Step 3: Flip the chicken and let the other side blacken. This will take about 3-4 minutes. Once done, remove from heat and let the chicken tenders cool on a wire rack. Serve warm with your favorite condiment.
Can Blackened Chicken Tenders Be Made In The Oven?
Yes, these blackened chicken tenders can be cooked in the oven but the texture may be a little different. They may not have the blackened crust that’s produced when it’s pan fried. Your tenders should still get blackened from the seasoning.
If baking in the oven, be sure to bake at a high temperature like 425. Bake the chicken for about 5-10 minutes or until the chicken tenders have cooked through. This will not take a lot of time since chicken tenders are quite small.
The Best Condiments for Blackened Chicken Tenders
Blackened chicken tenders are full of flavor and they are great to eat on their own but they’re even better when paired with your favorite condiment. Below are our favorite ways to eat the blackened chicken tenders. Let me know if you end up trying any!
- Honey Mustard
- Buffalo sauce with Blue Cheese
- Barbecue Sauce
- Carolina Barbecue Sauce
What to Serve with Blackened Chicken Tenders
Why Are My Blackened Chicken Tenders Dry?
So you’ve made the blackened tenders but they’re dry. The most probably reason for this is that they were overcooked. When chicken becomes overcooked it gets dry and chewy. Try cooking your next batch for less time by a minute or two.
Storing Blackened Chicken Tenders
To store the chicken tenders, place in an air tight container and keep in a refrigerator for up to a week. Reheat by placing in the microwave for 20-30 seconds at a time, repeat until the chicken is warmed through.
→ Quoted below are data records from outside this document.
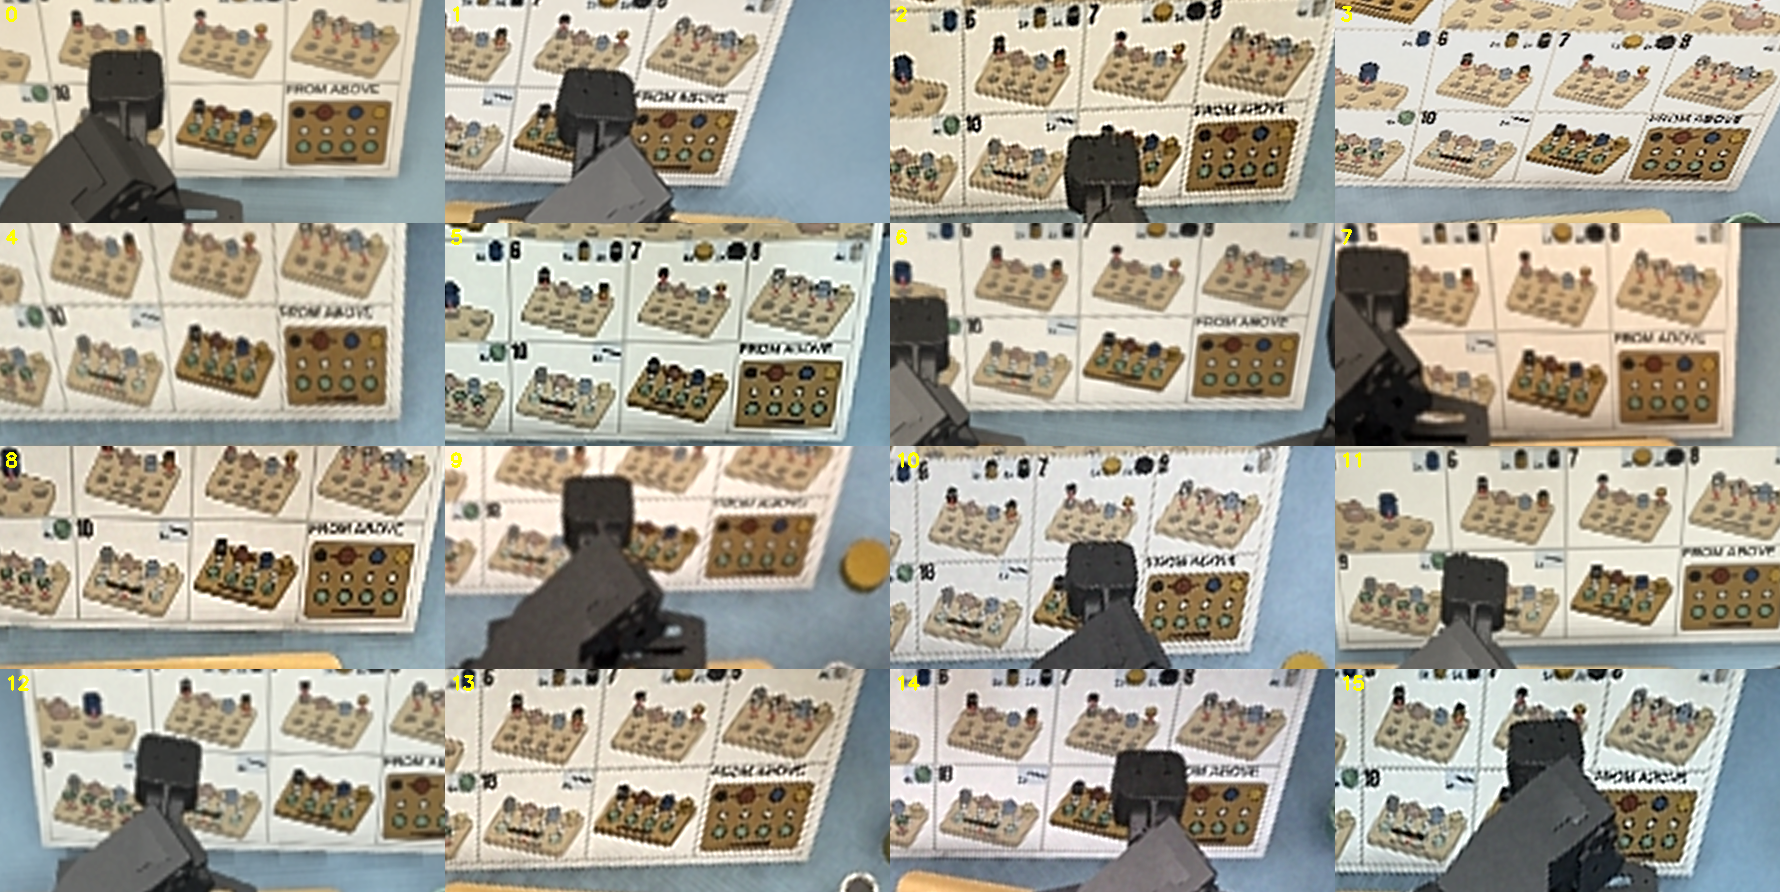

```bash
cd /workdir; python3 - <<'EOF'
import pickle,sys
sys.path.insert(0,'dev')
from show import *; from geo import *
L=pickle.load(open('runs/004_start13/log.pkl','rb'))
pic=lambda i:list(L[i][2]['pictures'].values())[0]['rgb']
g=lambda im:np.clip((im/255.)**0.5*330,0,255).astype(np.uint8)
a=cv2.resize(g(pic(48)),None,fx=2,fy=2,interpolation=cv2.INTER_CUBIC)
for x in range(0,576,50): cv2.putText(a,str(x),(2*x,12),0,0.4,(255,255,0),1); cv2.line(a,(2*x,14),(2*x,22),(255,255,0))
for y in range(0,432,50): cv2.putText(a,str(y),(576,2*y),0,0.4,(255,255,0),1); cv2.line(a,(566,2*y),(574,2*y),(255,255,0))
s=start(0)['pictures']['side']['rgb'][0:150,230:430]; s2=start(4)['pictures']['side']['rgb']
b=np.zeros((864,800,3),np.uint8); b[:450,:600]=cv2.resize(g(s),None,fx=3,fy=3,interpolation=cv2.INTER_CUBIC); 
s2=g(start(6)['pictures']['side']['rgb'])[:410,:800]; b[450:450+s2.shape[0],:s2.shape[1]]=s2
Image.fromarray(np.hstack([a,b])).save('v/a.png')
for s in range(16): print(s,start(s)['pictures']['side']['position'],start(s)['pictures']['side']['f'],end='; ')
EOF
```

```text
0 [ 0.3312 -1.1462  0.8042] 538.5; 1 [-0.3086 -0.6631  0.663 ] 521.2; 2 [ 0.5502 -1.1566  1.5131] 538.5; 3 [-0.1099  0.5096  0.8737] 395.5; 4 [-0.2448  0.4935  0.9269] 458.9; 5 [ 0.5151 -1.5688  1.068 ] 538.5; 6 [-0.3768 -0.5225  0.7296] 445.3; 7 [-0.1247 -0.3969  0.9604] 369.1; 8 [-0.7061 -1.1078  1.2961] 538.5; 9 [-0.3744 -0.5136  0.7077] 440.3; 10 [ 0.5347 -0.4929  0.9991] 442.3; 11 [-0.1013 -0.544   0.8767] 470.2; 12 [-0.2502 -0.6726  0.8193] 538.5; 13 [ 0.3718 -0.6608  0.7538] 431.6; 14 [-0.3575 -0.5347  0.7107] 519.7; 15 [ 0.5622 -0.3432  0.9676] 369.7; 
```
You can also freeze the chicken tenders by laying them out on a baking sheet then placing in the freezer until frozen. This takes about 1-2 hours. Once frozen, store in freezer bags or an air tight container for up to 3 months. Thaw completely before reheating.
The Best Blackened Chicken Tenders
- 1 lb chicken tenders
- 3 tablespoons oil
- 1 teaspoon paprika
- 1 teaspoon smoked paprika
- 1/2 teaspoon ancho chili powder or regular chili powder
- 1/2 teaspoon garlic powder
- 1/2 teaspoon onion powder
- 1/2 teaspoon salt
- In a small bowl combine the paprika, smoked paprika, chili powder, garlic powder, onion powder, and salt. Mix until well combined. Coat the chicken tenders with the seasoning blend and set aside.
- Heat a skillet with oil over medium heat. Once the oil is heated, add the chicken tenders and cook for 3-4 minutes then flip and cook for a remaining 2 minutes or until the chicken is fully cooked. Serve with ranch.